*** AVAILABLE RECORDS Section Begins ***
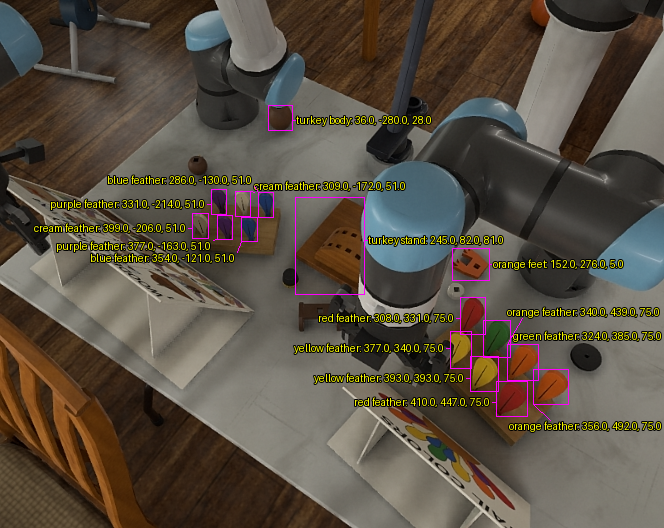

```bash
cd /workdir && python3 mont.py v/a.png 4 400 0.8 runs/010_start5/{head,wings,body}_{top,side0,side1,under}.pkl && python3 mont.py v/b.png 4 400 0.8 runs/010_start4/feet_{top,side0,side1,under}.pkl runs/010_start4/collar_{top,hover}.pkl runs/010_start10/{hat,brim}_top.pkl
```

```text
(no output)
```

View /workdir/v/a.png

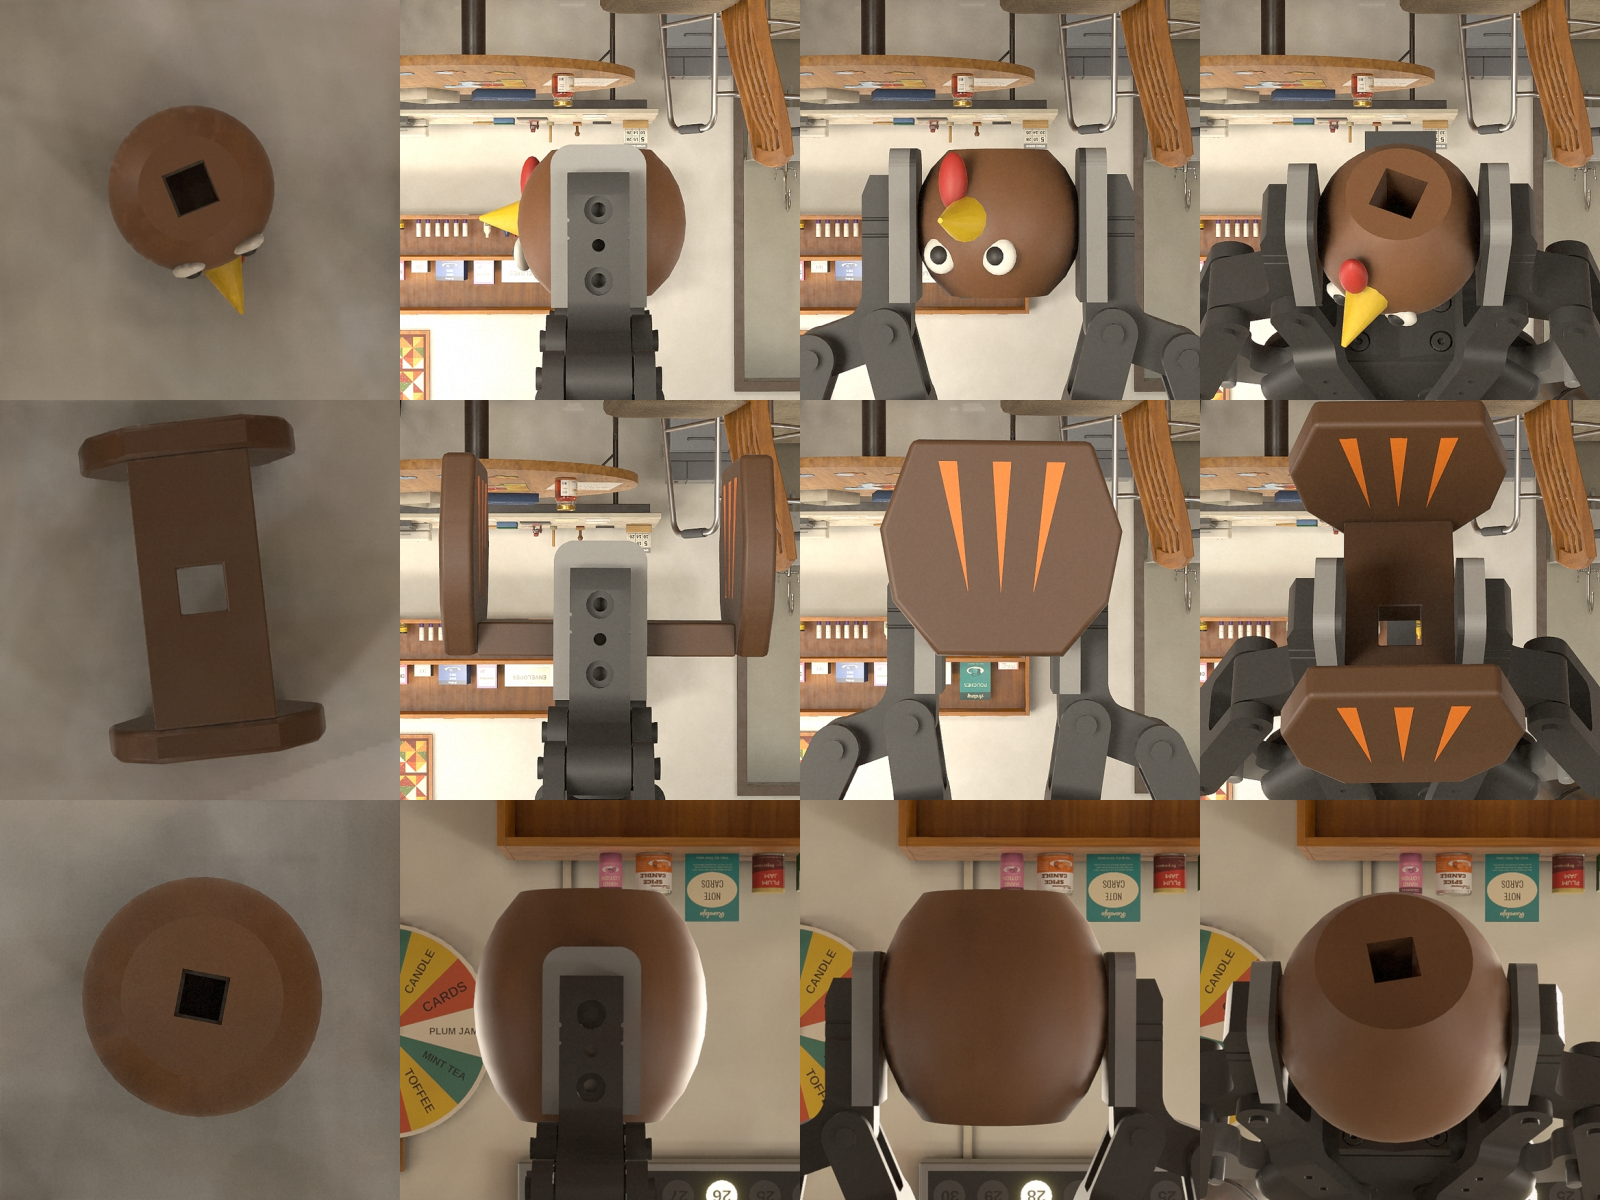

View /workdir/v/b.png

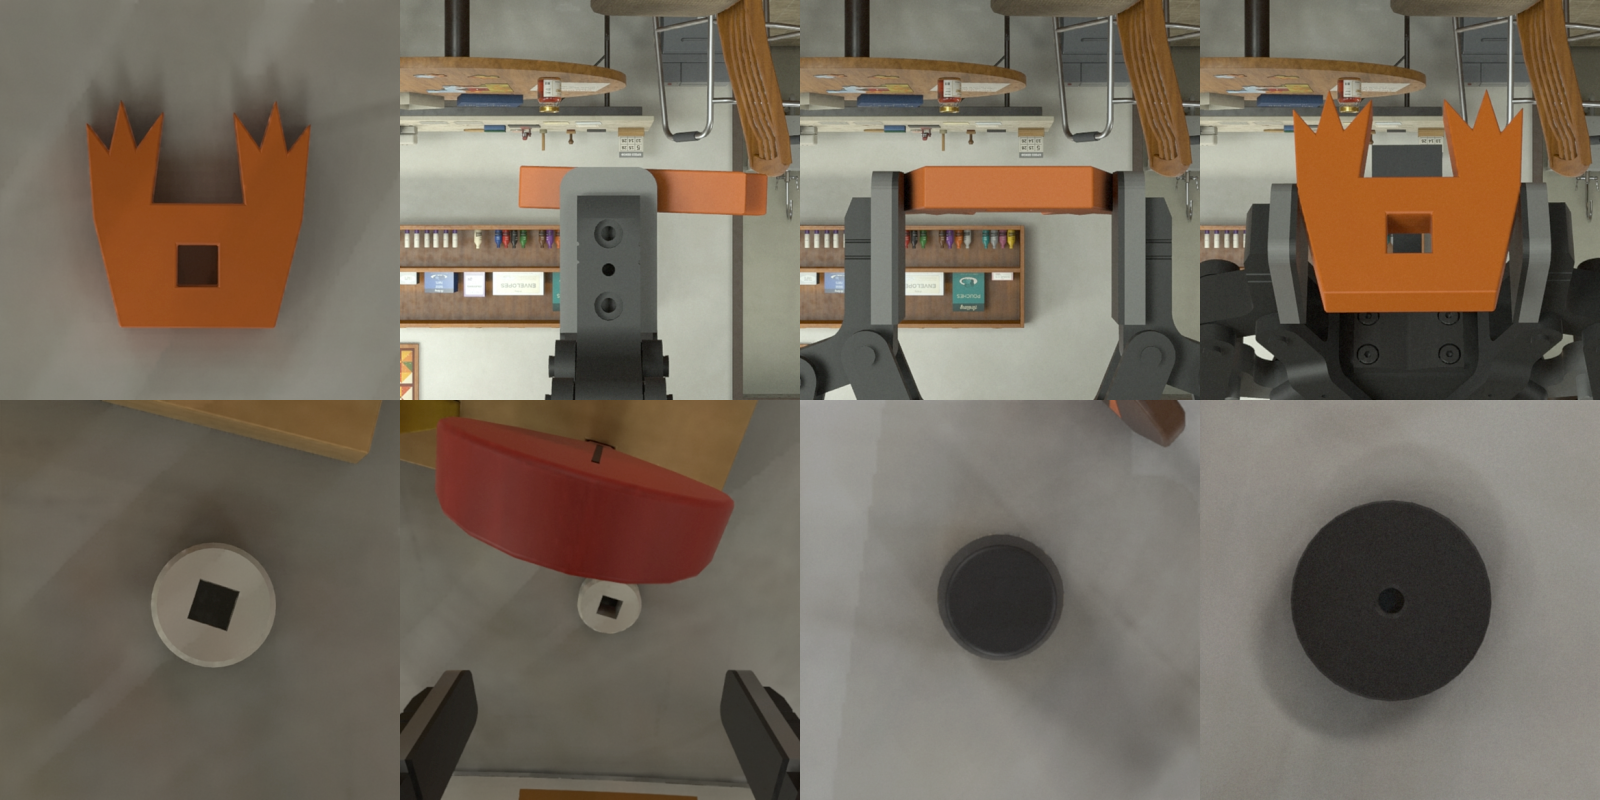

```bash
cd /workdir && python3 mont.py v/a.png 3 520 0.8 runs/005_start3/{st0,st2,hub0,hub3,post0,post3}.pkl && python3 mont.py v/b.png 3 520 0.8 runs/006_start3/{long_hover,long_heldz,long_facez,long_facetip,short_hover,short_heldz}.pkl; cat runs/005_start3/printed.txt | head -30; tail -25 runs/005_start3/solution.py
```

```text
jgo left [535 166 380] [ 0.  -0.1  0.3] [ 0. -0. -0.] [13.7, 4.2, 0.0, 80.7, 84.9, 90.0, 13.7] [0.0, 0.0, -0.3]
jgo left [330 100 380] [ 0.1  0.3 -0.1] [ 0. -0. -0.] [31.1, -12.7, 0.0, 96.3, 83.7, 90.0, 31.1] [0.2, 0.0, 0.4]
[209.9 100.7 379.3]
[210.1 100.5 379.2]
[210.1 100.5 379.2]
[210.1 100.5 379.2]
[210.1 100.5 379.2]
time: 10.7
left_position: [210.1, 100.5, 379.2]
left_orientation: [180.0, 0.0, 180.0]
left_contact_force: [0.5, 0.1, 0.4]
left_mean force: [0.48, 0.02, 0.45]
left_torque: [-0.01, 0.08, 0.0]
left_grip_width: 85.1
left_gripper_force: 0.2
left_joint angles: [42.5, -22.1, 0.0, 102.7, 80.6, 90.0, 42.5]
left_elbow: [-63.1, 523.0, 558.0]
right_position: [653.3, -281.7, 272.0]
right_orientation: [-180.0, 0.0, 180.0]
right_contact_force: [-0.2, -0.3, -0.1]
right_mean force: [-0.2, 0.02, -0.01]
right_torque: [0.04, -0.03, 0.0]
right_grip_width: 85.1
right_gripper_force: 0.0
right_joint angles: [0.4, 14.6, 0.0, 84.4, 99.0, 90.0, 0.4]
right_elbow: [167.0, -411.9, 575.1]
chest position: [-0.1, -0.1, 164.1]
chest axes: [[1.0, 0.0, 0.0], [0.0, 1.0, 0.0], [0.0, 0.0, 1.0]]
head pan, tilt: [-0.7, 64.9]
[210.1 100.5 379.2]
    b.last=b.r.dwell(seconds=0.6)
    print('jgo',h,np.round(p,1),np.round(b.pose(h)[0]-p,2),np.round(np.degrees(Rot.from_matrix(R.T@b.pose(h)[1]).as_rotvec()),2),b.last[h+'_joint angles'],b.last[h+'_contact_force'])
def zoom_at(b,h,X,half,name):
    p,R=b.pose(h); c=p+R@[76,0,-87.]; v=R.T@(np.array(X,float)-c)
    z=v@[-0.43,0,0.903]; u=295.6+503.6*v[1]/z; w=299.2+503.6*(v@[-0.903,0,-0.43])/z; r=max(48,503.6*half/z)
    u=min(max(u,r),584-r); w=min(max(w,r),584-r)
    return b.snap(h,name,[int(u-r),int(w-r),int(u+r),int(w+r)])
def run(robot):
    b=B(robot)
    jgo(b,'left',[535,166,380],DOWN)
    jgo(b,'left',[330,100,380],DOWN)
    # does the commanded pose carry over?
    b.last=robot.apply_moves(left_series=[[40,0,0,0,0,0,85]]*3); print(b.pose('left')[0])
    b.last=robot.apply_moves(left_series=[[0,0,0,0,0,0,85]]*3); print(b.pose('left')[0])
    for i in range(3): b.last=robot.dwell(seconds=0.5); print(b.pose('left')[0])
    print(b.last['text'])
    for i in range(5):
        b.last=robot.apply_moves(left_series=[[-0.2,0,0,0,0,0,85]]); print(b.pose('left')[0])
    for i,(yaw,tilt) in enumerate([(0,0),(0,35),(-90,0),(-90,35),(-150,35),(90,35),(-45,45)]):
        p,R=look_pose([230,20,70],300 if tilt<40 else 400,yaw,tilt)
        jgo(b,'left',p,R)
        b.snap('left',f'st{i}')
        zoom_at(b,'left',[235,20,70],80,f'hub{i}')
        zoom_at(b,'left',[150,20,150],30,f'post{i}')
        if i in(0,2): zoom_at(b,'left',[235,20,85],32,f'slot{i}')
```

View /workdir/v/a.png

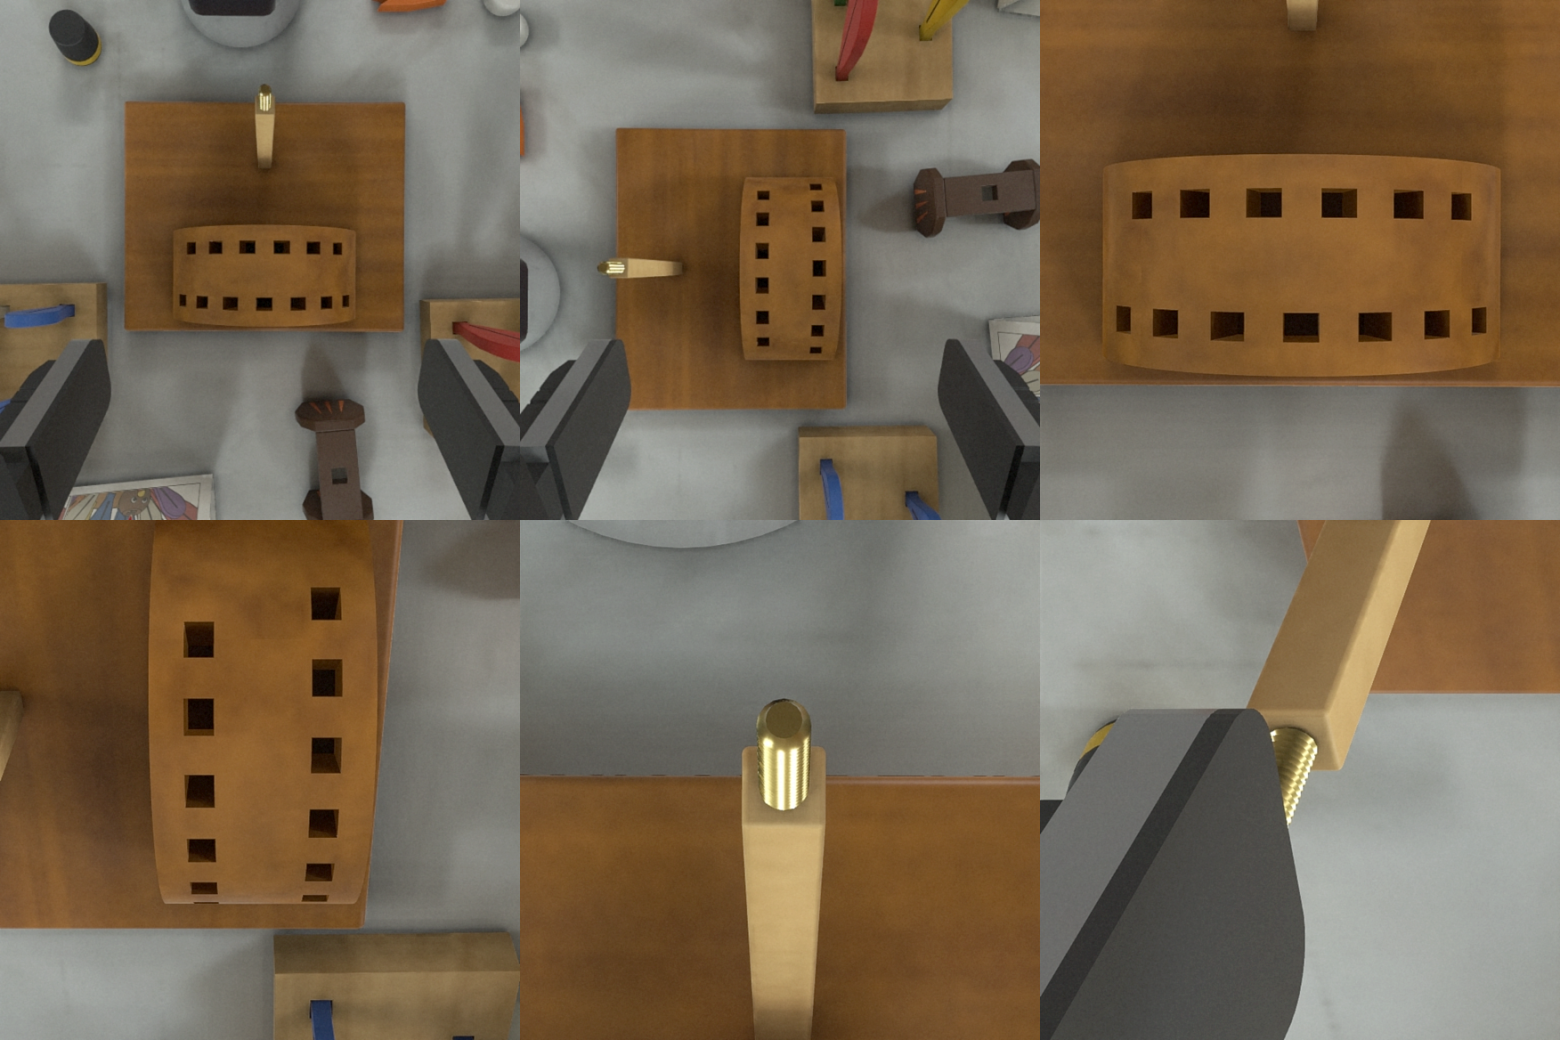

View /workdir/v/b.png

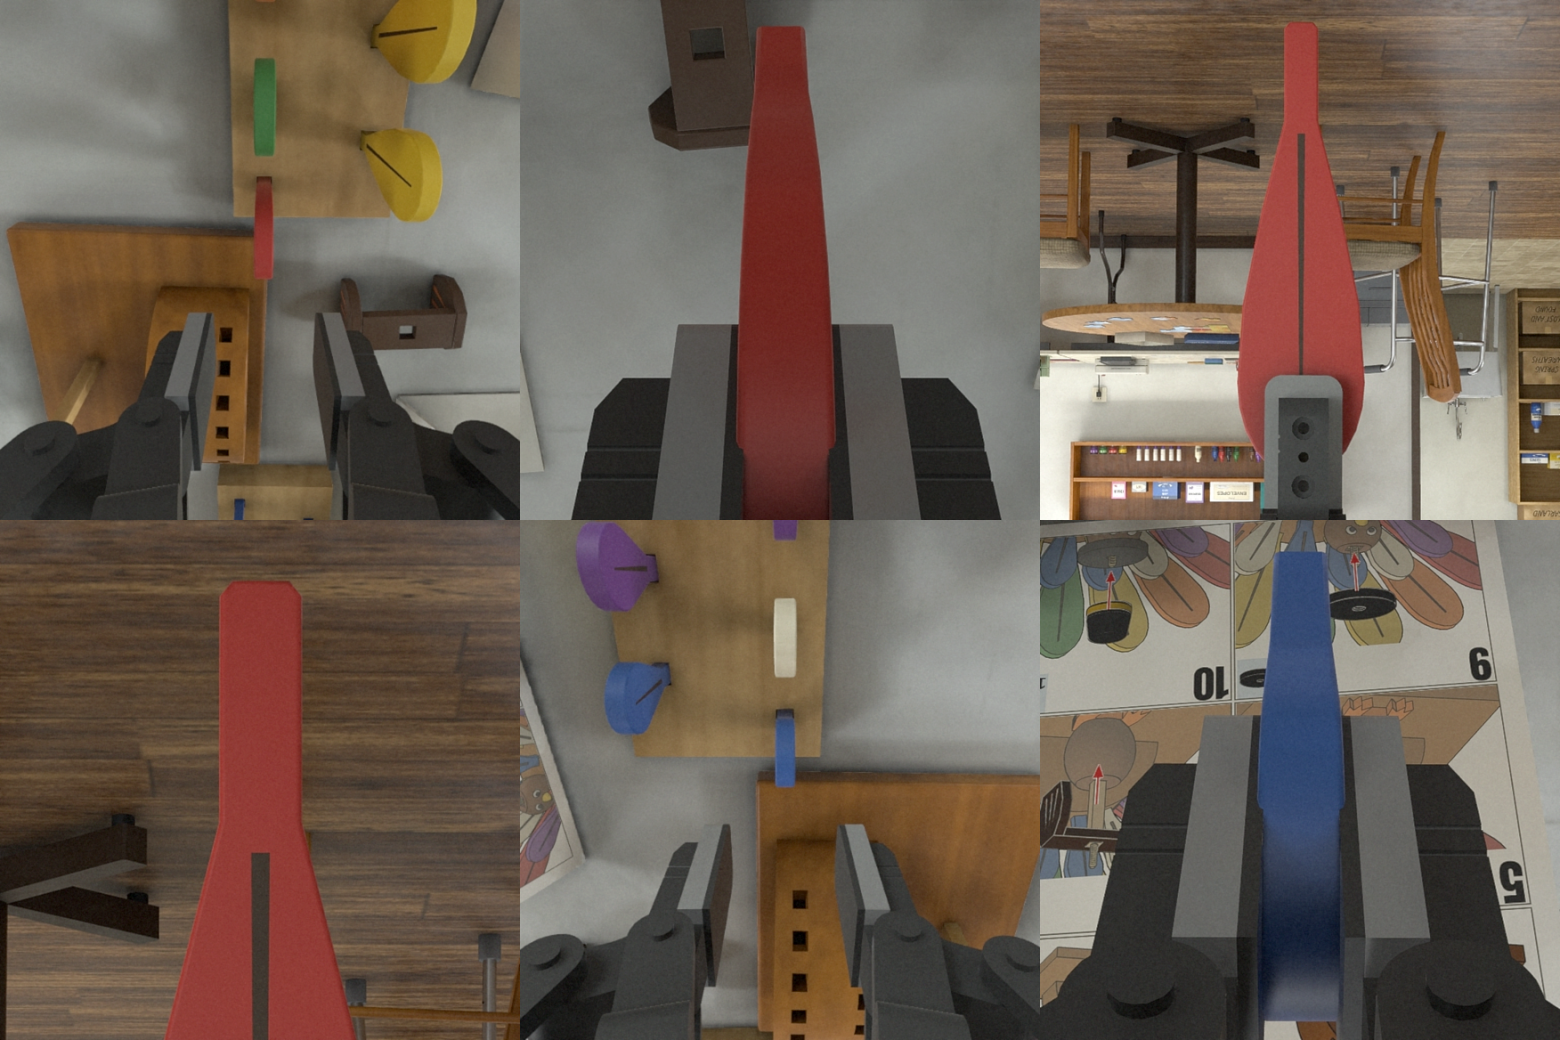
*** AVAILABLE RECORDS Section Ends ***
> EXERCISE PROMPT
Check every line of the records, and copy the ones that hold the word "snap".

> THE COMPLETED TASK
    return b.snap(h,name,[int(u-r),int(w-r),int(u+r),int(w+r)])
        b.snap('left',f'st{i}')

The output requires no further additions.